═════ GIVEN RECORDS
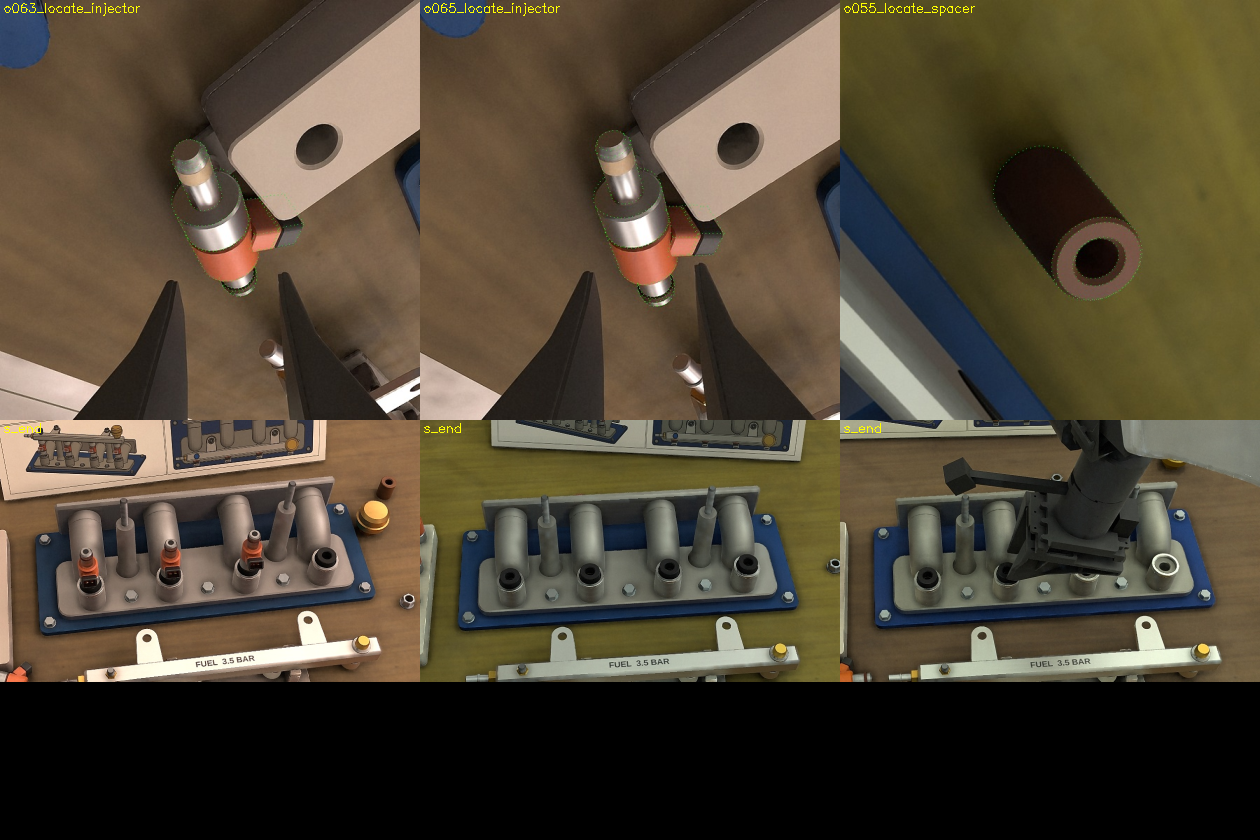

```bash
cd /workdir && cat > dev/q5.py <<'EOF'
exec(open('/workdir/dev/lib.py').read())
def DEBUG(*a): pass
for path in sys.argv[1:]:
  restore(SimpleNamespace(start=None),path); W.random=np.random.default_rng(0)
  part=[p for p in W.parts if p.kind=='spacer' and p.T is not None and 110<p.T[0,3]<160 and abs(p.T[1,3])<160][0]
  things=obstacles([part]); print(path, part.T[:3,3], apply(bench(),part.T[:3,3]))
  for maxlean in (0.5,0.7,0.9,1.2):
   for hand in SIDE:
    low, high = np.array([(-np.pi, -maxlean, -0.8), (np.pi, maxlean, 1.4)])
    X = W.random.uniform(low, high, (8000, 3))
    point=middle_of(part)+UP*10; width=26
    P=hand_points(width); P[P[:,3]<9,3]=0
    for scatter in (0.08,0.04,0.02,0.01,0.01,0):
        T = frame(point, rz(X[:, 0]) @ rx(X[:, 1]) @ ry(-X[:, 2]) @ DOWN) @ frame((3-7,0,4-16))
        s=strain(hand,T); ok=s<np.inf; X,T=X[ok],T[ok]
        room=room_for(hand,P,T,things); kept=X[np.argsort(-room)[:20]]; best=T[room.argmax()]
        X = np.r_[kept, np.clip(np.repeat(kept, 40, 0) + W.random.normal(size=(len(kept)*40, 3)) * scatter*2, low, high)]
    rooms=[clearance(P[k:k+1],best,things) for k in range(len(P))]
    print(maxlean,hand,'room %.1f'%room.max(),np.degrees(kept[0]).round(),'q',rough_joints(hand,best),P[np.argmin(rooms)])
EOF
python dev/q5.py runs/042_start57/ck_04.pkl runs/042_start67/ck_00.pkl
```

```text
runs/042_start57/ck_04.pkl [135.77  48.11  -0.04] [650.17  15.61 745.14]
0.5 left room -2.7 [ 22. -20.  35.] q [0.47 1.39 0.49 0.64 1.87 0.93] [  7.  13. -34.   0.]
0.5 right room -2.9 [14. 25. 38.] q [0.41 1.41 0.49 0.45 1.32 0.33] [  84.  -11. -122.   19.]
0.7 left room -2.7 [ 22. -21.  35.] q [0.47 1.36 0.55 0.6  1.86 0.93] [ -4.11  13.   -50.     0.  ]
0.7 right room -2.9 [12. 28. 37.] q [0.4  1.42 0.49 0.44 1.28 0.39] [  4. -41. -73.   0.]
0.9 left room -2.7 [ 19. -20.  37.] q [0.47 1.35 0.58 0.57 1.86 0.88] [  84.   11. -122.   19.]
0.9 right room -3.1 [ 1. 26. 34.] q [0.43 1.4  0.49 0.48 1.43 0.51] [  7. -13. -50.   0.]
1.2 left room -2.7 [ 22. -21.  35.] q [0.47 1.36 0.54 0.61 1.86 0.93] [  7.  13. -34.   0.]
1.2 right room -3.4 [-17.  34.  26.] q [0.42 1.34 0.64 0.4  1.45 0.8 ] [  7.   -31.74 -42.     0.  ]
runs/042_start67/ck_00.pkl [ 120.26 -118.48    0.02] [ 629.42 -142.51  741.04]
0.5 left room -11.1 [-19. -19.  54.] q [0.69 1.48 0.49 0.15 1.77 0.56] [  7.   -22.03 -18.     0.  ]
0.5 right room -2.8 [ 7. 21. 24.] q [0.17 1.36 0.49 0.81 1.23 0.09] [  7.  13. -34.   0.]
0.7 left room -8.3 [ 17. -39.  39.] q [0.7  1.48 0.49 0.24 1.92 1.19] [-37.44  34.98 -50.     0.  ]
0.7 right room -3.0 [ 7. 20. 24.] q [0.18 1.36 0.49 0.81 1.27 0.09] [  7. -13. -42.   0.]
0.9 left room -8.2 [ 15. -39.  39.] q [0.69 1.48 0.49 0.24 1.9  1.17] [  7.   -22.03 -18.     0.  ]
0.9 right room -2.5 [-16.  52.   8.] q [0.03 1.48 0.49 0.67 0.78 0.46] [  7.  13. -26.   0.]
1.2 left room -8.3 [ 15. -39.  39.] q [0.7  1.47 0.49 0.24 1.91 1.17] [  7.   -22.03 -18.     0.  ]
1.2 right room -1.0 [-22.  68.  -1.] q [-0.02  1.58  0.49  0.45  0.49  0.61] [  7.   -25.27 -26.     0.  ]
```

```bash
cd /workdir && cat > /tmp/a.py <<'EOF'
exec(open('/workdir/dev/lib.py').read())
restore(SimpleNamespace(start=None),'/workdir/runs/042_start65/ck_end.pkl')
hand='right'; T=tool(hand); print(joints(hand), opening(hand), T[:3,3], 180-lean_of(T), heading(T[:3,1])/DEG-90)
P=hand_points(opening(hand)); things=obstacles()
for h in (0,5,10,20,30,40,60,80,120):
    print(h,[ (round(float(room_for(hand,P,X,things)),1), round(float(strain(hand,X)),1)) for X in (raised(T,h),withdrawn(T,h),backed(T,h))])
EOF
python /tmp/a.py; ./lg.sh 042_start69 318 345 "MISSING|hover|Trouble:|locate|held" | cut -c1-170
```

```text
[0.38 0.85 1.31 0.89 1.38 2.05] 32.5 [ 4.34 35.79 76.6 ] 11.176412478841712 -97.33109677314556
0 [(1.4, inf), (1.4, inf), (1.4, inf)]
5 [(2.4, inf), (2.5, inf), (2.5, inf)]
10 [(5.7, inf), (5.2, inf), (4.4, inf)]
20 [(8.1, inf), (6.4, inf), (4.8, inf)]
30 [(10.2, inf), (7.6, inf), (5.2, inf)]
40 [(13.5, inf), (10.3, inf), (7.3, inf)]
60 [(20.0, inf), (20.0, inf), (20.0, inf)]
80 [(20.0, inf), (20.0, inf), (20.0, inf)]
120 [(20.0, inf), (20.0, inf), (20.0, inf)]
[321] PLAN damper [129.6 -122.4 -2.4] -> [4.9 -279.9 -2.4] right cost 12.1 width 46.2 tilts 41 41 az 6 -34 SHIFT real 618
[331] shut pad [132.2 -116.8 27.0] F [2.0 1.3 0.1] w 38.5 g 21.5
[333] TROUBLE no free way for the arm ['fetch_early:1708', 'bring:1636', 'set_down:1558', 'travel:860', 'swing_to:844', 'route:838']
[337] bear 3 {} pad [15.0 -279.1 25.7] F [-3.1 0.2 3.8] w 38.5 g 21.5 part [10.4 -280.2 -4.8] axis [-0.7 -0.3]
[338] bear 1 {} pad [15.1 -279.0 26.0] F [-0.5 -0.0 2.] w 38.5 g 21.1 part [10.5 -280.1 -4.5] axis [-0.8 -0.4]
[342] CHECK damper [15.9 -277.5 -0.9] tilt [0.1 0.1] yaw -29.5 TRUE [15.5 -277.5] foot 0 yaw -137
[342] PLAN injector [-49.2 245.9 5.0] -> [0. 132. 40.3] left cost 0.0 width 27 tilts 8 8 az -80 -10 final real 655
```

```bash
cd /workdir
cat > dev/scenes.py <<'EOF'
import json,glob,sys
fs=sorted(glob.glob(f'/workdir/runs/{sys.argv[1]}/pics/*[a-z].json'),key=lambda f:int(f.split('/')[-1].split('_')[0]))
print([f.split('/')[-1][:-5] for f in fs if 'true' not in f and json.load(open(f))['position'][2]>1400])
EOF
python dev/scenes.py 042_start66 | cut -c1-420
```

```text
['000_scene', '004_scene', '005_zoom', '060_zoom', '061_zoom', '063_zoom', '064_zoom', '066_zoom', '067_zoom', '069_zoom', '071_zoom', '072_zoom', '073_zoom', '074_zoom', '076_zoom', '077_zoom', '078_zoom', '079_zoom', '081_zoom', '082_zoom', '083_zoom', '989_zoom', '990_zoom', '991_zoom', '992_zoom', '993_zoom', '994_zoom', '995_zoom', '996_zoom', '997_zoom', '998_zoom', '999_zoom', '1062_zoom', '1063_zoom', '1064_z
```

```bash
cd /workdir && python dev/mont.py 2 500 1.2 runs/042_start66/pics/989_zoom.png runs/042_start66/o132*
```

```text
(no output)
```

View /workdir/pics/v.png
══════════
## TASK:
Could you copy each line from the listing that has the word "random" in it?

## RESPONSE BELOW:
  restore(SimpleNamespace(start=None),path); W.random=np.random.default_rng(0)
    X = W.random.uniform(low, high, (8000, 3))
        X = np.r_[kept, np.clip(np.repeat(kept, 40, 0) + W.random.normal(size=(len(kept)*40, 3)) * scatter*2, low, high)]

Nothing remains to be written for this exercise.